Commentary on a Search Engine Journal announcement

Summary

Microsoft Clarity's Bot Analytics dashboard now detects and reports bot requests to URLs disallowed by robots.txt, giving site owners a free way to monitor crawler compliance. The feature requires a supported CDN or the latest Clarity WordPress plugin.

Microsoft Clarity has added a violations view to its Bot Analytics dashboard that flags bot requests targeting paths disallowed by a site’s robots.txt, as reported by Search Engine Journal. The feature builds on Clarity’s existing AI Visibility tools, which already surface grounding queries behind AI citations.

What’s actually new

Clarity now checks incoming bot requests against your robots.txt directives and calculates disallowed requests as a percentage of total bot activity over a chosen time period. You can filter by bot operator, bot name, request type, and requested URL/path, and there’s a side-by-side comparison view for compliant crawlers versus violators. The feature is not on by default — a project admin needs to enable it under the AI Visibility section of Project Settings. It requires one of the supported CDNs (Fastly, Amazon CloudFront, Cloudflare, Azure Front Door, or Akamai) or the latest Microsoft Clarity WordPress plugin. An important caveat: this records requests that reached disallowed paths, not requests that were blocked. Robots.txt is advisory, and Clarity is a measurement layer, not an enforcement one.

What it means for your config

This doesn’t change how you write your robots.txt — it changes whether you can tell if anyone is ignoring it. If you’ve been maintaining extensive Disallow rules for AI crawlers (GPTBot, CCBot, etc.) but had no easy way to verify compliance beyond parsing raw server logs, Clarity now automates that audit.

There’s no migration involved on the robots.txt side. Your existing directives are what Clarity checks against. But you do need infrastructure alignment: your site must sit behind one of the five named CDNs, or run the Clarity WordPress plugin. If you’re on a different CDN or a non-WordPress CMS without CDN integration, this feature isn’t available to you yet. The announcement doesn’t detail whether additional CDN or platform support is planned.

One thing worth noting for teams that manage robots.txt as config-in-code (checked into version control, deployed via CI): the accuracy of Clarity’s violation reports depends entirely on your live robots.txt being in sync with your intent. Stale or incorrectly deployed robots.txt files will produce misleading violation data. If you’ve been sloppy about treating robots.txt as a managed config artifact, this is a good reason to tighten that up.
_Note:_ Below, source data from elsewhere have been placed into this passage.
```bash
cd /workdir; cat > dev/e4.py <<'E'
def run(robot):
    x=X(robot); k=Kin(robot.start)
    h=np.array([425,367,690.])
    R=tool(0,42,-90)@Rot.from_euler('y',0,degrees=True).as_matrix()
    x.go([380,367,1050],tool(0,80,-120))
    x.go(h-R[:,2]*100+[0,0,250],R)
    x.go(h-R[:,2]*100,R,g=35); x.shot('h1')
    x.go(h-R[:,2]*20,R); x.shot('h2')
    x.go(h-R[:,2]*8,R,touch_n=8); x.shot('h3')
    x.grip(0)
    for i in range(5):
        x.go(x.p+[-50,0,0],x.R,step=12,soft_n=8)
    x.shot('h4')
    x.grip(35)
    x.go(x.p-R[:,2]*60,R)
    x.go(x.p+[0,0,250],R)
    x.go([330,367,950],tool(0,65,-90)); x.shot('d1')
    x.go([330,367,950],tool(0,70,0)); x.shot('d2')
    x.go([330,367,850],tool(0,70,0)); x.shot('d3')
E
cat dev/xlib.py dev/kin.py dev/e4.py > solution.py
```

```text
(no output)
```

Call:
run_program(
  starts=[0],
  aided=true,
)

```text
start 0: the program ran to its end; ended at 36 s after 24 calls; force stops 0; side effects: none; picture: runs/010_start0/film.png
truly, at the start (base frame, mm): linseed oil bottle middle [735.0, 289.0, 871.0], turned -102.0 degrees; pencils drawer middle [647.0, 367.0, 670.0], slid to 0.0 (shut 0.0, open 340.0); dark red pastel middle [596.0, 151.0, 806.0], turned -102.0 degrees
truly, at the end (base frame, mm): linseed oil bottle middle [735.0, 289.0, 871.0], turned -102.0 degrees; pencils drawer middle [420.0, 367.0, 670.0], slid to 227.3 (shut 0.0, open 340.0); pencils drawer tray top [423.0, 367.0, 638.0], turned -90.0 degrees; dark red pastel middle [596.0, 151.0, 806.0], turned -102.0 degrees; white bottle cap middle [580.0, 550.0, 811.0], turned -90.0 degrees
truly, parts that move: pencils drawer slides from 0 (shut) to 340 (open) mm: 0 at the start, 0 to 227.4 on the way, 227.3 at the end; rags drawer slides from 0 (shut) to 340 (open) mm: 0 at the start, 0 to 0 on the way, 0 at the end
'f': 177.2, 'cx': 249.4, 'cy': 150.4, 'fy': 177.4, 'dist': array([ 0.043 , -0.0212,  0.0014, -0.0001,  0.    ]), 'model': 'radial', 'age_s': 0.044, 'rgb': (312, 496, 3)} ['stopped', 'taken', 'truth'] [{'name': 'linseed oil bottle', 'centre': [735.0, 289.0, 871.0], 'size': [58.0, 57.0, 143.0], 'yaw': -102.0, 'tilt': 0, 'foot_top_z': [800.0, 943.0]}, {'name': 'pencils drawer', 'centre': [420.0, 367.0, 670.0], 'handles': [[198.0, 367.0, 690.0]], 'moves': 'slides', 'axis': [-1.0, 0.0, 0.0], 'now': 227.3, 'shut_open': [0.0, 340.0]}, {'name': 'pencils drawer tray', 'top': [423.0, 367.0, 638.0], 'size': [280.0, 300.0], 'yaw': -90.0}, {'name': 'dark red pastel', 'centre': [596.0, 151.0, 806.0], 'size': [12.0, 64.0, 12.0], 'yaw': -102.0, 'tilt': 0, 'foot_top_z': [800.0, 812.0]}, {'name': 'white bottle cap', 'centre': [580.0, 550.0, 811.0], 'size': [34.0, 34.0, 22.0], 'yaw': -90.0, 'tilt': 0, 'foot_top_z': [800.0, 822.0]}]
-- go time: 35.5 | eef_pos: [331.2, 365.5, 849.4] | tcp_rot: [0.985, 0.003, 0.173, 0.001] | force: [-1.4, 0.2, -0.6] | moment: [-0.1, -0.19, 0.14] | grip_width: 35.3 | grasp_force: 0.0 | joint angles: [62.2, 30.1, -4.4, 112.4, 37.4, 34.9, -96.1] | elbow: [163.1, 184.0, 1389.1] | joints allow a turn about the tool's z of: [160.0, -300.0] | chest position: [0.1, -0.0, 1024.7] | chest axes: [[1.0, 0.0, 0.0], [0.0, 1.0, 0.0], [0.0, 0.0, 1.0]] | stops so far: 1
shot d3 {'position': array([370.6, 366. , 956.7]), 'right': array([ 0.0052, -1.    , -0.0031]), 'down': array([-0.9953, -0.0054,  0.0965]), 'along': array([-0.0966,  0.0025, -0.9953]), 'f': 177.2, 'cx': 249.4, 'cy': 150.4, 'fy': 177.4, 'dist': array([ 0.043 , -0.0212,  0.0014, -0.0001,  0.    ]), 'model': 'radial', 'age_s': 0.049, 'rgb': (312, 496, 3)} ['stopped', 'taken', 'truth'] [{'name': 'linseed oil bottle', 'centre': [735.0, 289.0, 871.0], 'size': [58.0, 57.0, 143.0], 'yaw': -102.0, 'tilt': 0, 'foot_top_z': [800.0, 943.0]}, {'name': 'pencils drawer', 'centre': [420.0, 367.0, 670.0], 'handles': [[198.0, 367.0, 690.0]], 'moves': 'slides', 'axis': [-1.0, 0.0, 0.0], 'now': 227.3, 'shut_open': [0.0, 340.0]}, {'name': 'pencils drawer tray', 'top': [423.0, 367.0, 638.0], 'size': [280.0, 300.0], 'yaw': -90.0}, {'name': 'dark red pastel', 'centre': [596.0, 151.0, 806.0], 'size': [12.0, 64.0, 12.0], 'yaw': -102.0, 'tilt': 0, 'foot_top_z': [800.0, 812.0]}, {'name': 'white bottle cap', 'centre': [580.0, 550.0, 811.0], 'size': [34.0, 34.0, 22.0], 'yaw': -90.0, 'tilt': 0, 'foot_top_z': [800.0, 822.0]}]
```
If you’re already running Clarity and using a supported CDN, go enable the feature in Project Settings → AI Visibility and let it collect a week or two of data before drawing conclusions. If you’re not on Clarity yet, it’s free and the setup cost is low — worth it just for this visibility. Either way, take a fresh look at your robots.txt to make sure it accurately reflects which paths you actually want to restrict. Clarity will only be as useful as the rules it’s checking against, and many sites have robots.txt files that haven’t been reviewed since before the current wave of AI crawlers existed.